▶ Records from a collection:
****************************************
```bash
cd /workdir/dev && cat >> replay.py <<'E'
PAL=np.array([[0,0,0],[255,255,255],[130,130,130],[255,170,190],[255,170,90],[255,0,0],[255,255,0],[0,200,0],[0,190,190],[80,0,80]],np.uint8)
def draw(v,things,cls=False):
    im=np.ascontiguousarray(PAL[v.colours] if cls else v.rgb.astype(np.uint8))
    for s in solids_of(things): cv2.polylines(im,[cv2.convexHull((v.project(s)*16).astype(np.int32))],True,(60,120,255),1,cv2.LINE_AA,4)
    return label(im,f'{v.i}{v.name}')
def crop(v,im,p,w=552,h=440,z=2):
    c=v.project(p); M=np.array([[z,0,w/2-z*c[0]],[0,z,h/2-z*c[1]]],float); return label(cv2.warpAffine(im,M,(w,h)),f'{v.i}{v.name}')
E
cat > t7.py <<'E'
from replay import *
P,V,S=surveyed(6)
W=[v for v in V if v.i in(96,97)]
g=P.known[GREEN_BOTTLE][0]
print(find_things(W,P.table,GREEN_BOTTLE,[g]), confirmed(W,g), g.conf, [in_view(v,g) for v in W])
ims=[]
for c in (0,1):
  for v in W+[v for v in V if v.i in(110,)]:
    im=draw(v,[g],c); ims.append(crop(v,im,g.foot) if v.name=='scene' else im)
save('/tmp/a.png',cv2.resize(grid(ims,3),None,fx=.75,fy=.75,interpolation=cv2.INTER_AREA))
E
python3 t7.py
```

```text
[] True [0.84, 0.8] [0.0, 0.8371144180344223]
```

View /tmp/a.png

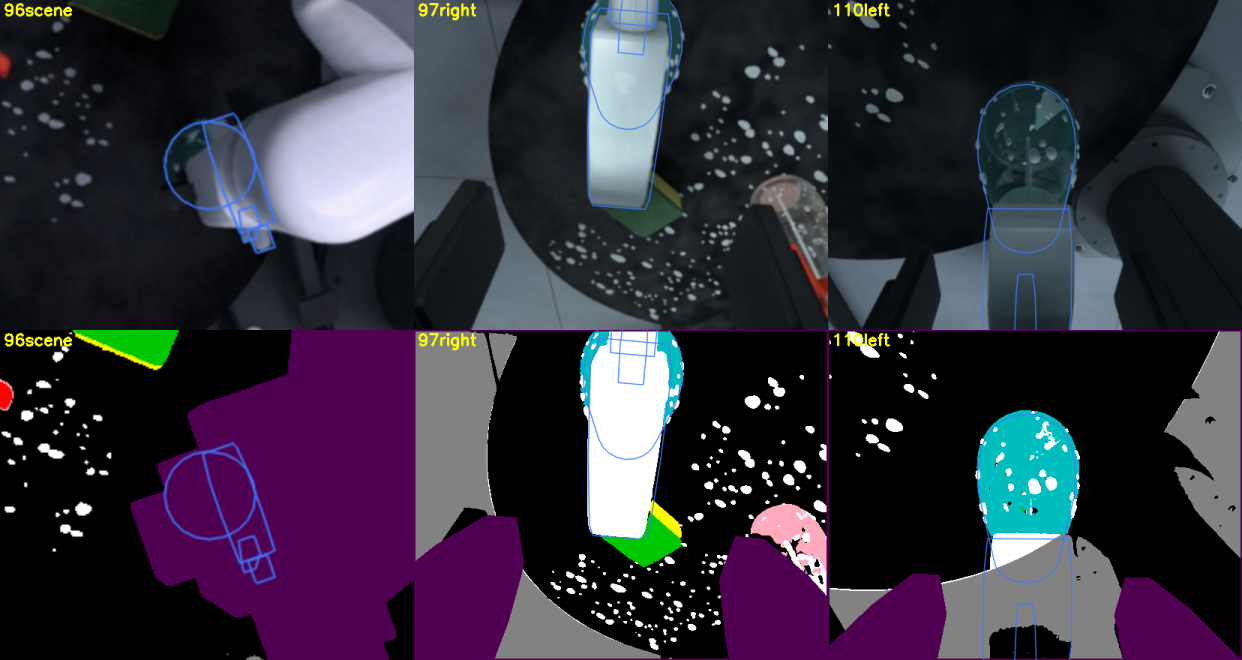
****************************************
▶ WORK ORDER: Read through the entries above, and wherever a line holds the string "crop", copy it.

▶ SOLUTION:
def crop(v,im,p,w=552,h=440,z=2):
    im=draw(v,[g],c); ims.append(crop(v,im,g.foot) if v.name=='scene' else im)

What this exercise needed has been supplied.